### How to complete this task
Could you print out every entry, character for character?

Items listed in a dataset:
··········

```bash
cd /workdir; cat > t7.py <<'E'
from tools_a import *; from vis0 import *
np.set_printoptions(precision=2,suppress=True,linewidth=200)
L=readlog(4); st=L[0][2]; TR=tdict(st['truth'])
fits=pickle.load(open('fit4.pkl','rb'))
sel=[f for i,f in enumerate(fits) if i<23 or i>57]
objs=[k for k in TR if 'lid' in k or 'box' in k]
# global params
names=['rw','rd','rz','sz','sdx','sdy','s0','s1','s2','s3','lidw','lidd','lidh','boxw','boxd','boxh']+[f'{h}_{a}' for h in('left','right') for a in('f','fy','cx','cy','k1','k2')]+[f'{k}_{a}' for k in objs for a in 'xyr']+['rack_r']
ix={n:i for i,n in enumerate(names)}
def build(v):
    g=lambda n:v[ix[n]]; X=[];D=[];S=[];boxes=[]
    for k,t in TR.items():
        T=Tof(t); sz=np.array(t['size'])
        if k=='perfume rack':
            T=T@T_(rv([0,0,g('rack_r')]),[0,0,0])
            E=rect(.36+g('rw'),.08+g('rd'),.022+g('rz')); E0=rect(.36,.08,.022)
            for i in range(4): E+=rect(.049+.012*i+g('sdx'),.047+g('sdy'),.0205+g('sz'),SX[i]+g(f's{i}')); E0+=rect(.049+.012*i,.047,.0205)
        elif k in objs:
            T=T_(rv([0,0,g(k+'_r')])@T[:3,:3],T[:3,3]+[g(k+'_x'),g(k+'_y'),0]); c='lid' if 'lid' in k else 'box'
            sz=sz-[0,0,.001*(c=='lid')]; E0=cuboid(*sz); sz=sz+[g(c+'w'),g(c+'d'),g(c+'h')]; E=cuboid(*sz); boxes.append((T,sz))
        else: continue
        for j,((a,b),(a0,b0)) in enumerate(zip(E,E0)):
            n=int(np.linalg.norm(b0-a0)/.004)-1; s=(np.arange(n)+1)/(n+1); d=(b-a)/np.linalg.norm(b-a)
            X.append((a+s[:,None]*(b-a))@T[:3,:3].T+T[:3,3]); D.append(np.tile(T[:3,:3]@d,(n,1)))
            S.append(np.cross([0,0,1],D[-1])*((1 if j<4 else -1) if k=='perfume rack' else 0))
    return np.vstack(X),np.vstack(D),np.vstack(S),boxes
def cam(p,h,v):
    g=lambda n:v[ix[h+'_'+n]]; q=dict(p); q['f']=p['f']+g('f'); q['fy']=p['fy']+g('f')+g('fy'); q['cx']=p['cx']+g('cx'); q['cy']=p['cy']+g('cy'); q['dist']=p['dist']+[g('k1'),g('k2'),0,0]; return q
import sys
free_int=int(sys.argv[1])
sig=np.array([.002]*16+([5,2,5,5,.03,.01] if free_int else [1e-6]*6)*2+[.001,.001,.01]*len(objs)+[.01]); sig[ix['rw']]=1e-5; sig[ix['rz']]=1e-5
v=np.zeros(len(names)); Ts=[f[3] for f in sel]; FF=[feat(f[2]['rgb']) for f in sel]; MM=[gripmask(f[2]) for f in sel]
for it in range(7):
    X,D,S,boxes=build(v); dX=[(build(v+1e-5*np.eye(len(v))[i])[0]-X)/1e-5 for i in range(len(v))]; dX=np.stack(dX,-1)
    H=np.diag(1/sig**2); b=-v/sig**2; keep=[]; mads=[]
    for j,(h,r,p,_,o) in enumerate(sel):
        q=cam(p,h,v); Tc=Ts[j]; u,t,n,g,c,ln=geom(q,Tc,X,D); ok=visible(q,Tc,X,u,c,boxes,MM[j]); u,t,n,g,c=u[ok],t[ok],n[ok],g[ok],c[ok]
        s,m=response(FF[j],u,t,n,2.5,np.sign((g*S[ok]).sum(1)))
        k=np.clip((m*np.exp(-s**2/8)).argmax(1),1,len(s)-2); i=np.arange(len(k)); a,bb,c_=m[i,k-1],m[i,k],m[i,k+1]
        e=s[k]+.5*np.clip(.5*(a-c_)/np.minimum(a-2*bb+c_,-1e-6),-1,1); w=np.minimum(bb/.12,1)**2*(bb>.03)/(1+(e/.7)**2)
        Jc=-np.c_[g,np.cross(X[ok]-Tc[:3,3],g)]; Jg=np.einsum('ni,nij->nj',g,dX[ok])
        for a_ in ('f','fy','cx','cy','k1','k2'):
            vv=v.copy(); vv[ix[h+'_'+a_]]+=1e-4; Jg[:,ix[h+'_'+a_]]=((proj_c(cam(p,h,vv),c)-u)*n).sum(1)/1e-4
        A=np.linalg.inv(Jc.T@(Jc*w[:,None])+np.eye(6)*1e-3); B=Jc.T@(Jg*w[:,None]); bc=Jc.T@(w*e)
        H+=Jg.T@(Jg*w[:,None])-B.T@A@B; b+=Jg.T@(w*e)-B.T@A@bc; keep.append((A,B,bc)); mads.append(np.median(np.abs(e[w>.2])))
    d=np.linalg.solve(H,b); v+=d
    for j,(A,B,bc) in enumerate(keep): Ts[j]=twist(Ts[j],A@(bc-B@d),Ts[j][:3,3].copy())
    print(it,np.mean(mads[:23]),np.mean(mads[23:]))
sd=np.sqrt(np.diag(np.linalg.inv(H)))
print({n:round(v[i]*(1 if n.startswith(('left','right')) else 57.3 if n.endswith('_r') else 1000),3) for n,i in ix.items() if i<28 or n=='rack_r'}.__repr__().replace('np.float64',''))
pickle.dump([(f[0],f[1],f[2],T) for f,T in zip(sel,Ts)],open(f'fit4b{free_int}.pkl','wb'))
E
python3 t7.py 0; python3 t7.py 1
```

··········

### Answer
```bash
cd /workdir; cat > t7.py <<'E'
from tools_a import *; from vis0 import *
np.set_printoptions(precision=2,suppress=True,linewidth=200)
L=readlog(4); st=L[0][2]; TR=tdict(st['truth'])
fits=pickle.load(open('fit4.pkl','rb'))
sel=[f for i,f in enumerate(fits) if i<23 or i>57]
objs=[k for k in TR if 'lid' in k or 'box' in k]
# global params
names=['rw','rd','rz','sz','sdx','sdy','s0','s1','s2','s3','lidw','lidd','lidh','boxw','boxd','boxh']+[f'{h}_{a}' for h in('left','right') for a in('f','fy','cx','cy','k1','k2')]+[f'{k}_{a}' for k in objs for a in 'xyr']+['rack_r']
ix={n:i for i,n in enumerate(names)}
def build(v):
    g=lambda n:v[ix[n]]; X=[];D=[];S=[];boxes=[]
    for k,t in TR.items():
        T=Tof(t); sz=np.array(t['size'])
        if k=='perfume rack':
            T=T@T_(rv([0,0,g('rack_r')]),[0,0,0])
            E=rect(.36+g('rw'),.08+g('rd'),.022+g('rz')); E0=rect(.36,.08,.022)
            for i in range(4): E+=rect(.049+.012*i+g('sdx'),.047+g('sdy'),.0205+g('sz'),SX[i]+g(f's{i}')); E0+=rect(.049+.012*i,.047,.0205)
        elif k in objs:
            T=T_(rv([0,0,g(k+'_r')])@T[:3,:3],T[:3,3]+[g(k+'_x'),g(k+'_y'),0]); c='lid' if 'lid' in k else 'box'
            sz=sz-[0,0,.001*(c=='lid')]; E0=cuboid(*sz); sz=sz+[g(c+'w'),g(c+'d'),g(c+'h')]; E=cuboid(*sz); boxes.append((T,sz))
        else: continue
        for j,((a,b),(a0,b0)) in enumerate(zip(E,E0)):
            n=int(np.linalg.norm(b0-a0)/.004)-1; s=(np.arange(n)+1)/(n+1); d=(b-a)/np.linalg.norm(b-a)
            X.append((a+s[:,None]*(b-a))@T[:3,:3].T+T[:3,3]); D.append(np.tile(T[:3,:3]@d,(n,1)))
            S.append(np.cross([0,0,1],D[-1])*((1 if j<4 else -1) if k=='perfume rack' else 0))
    return np.vstack(X),np.vstack(D),np.vstack(S),boxes
def cam(p,h,v):
    g=lambda n:v[ix[h+'_'+n]]; q=dict(p); q['f']=p['f']+g('f'); q['fy']=p['fy']+g('f')+g('fy'); q['cx']=p['cx']+g('cx'); q['cy']=p['cy']+g('cy'); q['dist']=p['dist']+[g('k1'),g('k2'),0,0]; return q
import sys
free_int=int(sys.argv[1])
sig=np.array([.002]*16+([5,2,5,5,.03,.01] if free_int else [1e-6]*6)*2+[.001,.001,.01]*len(objs)+[.01]); sig[ix['rw']]=1e-5; sig[ix['rz']]=1e-5
v=np.zeros(len(names)); Ts=[f[3] for f in sel]; FF=[feat(f[2]['rgb']) for f in sel]; MM=[gripmask(f[2]) for f in sel]
for it in range(7):
    X,D,S,boxes=build(v); dX=[(build(v+1e-5*np.eye(len(v))[i])[0]-X)/1e-5 for i in range(len(v))]; dX=np.stack(dX,-1)
    H=np.diag(1/sig**2); b=-v/sig**2; keep=[]; mads=[]
    for j,(h,r,p,_,o) in enumerate(sel):
        q=cam(p,h,v); Tc=Ts[j]; u,t,n,g,c,ln=geom(q,Tc,X,D); ok=visible(q,Tc,X,u,c,boxes,MM[j]); u,t,n,g,c=u[ok],t[ok],n[ok],g[ok],c[ok]
        s,m=response(FF[j],u,t,n,2.5,np.sign((g*S[ok]).sum(1)))
        k=np.clip((m*np.exp(-s**2/8)).argmax(1),1,len(s)-2); i=np.arange(len(k)); a,bb,c_=m[i,k-1],m[i,k],m[i,k+1]
        e=s[k]+.5*np.clip(.5*(a-c_)/np.minimum(a-2*bb+c_,-1e-6),-1,1); w=np.minimum(bb/.12,1)**2*(bb>.03)/(1+(e/.7)**2)
        Jc=-np.c_[g,np.cross(X[ok]-Tc[:3,3],g)]; Jg=np.einsum('ni,nij->nj',g,dX[ok])
        for a_ in ('f','fy','cx','cy','k1','k2'):
            vv=v.copy(); vv[ix[h+'_'+a_]]+=1e-4; Jg[:,ix[h+'_'+a_]]=((proj_c(cam(p,h,vv),c)-u)*n).sum(1)/1e-4
        A=np.linalg.inv(Jc.T@(Jc*w[:,None])+np.eye(6)*1e-3); B=Jc.T@(Jg*w[:,None]); bc=Jc.T@(w*e)
        H+=Jg.T@(Jg*w[:,None])-B.T@A@B; b+=Jg.T@(w*e)-B.T@A@bc; keep.append((A,B,bc)); mads.append(np.median(np.abs(e[w>.2])))
    d=np.linalg.solve(H,b); v+=d
    for j,(A,B,bc) in enumerate(keep): Ts[j]=twist(Ts[j],A@(bc-B@d),Ts[j][:3,3].copy())
    print(it,np.mean(mads[:23]),np.mean(mads[23:]))
sd=np.sqrt(np.diag(np.linalg.inv(H)))
print({n:round(v[i]*(1 if n.startswith(('left','right')) else 57.3 if n.endswith('_r') else 1000),3) for n,i in ix.items() if i<28 or n=='rack_r'}.__repr__().replace('np.float64',''))
pickle.dump([(f[0],f[1],f[2],T) for f,T in zip(sel,Ts)],open(f'fit4b{free_int}.pkl','wb'))
E
python3 t7.py 0; python3 t7.py 1
```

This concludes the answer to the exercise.